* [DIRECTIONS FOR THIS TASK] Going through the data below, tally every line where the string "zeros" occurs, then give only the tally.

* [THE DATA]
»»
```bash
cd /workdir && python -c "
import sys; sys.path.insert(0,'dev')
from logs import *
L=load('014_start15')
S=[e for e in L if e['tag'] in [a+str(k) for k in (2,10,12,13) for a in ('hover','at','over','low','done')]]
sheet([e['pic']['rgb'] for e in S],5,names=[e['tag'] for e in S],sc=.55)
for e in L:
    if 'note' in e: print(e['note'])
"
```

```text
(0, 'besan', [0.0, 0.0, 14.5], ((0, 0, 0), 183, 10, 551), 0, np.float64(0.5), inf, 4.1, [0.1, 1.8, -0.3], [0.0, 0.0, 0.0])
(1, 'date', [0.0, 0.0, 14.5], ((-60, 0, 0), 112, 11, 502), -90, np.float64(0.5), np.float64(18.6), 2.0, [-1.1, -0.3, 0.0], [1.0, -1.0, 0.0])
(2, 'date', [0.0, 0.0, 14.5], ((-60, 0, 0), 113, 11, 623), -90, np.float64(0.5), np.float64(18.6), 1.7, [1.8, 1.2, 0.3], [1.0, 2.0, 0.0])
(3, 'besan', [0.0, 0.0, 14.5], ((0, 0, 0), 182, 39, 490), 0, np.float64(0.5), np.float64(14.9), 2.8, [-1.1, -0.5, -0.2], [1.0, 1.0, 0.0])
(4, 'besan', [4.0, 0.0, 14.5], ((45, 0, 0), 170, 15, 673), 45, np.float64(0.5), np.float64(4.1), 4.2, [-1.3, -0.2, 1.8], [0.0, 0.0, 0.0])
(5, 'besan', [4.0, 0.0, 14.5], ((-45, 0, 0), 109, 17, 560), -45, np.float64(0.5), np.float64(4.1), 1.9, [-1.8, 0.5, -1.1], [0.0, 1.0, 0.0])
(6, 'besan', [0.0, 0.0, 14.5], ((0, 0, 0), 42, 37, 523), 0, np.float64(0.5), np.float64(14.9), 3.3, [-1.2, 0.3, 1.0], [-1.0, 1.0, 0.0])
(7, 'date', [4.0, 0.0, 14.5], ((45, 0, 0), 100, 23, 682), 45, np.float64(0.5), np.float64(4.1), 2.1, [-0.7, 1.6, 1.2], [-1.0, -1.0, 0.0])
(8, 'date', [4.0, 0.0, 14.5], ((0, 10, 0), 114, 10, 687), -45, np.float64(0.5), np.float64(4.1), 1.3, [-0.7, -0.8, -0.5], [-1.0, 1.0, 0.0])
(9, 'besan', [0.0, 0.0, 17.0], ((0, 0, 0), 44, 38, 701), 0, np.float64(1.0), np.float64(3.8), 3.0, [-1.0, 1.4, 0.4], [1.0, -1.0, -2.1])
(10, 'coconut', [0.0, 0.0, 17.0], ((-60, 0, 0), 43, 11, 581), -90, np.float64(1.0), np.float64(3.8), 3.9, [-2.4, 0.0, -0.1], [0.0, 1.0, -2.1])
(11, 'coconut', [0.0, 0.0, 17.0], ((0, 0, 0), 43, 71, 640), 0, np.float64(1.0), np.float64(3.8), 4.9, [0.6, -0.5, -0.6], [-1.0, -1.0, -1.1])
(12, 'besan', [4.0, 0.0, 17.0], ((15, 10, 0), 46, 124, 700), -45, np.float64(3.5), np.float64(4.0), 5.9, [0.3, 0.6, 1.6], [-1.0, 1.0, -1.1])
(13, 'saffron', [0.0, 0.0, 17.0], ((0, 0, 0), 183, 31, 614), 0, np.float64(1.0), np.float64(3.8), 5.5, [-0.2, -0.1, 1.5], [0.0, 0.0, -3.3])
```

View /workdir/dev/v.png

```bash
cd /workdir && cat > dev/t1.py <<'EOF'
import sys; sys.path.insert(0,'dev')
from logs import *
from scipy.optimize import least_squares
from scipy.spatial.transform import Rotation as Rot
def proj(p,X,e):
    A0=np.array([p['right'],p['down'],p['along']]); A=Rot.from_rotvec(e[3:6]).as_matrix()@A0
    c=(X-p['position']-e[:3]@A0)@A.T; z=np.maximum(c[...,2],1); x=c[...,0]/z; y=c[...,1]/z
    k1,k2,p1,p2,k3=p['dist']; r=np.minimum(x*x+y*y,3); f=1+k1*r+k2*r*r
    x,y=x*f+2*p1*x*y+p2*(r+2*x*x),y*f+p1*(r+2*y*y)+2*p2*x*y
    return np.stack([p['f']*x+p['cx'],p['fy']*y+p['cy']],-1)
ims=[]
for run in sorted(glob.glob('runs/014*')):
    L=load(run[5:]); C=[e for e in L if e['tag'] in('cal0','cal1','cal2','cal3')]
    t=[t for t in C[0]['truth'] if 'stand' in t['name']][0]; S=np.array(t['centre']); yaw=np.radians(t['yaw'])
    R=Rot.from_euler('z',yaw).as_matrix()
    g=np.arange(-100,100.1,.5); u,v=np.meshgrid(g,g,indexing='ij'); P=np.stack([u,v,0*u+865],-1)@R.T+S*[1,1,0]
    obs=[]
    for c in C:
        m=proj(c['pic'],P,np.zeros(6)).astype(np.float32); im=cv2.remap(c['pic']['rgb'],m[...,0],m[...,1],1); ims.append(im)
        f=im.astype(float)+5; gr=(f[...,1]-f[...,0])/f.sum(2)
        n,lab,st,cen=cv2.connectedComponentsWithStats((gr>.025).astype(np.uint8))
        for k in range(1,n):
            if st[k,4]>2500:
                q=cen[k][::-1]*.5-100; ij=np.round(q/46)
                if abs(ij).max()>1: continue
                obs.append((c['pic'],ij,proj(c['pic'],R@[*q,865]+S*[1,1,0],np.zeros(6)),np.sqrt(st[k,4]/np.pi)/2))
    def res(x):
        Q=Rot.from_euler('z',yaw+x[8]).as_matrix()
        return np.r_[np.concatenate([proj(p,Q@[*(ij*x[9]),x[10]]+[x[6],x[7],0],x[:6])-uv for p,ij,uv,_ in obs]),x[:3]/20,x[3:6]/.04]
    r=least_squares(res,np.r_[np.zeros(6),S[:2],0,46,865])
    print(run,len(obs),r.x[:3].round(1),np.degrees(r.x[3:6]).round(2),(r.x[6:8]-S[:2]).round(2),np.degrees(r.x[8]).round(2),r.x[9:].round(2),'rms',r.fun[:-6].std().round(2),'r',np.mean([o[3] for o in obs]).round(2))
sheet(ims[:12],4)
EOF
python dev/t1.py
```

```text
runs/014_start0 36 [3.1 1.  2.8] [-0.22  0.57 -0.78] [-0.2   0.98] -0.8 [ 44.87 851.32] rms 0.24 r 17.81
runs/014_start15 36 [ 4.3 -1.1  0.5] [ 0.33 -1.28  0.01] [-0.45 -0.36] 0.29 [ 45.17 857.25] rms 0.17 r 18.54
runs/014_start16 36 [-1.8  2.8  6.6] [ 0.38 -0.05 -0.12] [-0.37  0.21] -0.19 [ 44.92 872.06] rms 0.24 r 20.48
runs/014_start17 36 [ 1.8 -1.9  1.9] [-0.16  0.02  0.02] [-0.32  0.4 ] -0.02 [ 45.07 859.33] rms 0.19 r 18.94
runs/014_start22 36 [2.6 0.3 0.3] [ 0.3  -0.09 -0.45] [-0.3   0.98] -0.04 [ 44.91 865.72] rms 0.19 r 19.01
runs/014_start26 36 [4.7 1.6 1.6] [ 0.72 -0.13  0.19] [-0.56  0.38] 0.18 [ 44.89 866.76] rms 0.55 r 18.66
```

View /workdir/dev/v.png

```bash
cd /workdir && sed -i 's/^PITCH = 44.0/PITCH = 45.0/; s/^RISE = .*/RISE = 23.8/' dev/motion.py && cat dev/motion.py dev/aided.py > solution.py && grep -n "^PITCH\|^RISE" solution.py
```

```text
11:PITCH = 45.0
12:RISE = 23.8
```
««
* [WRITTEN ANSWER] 3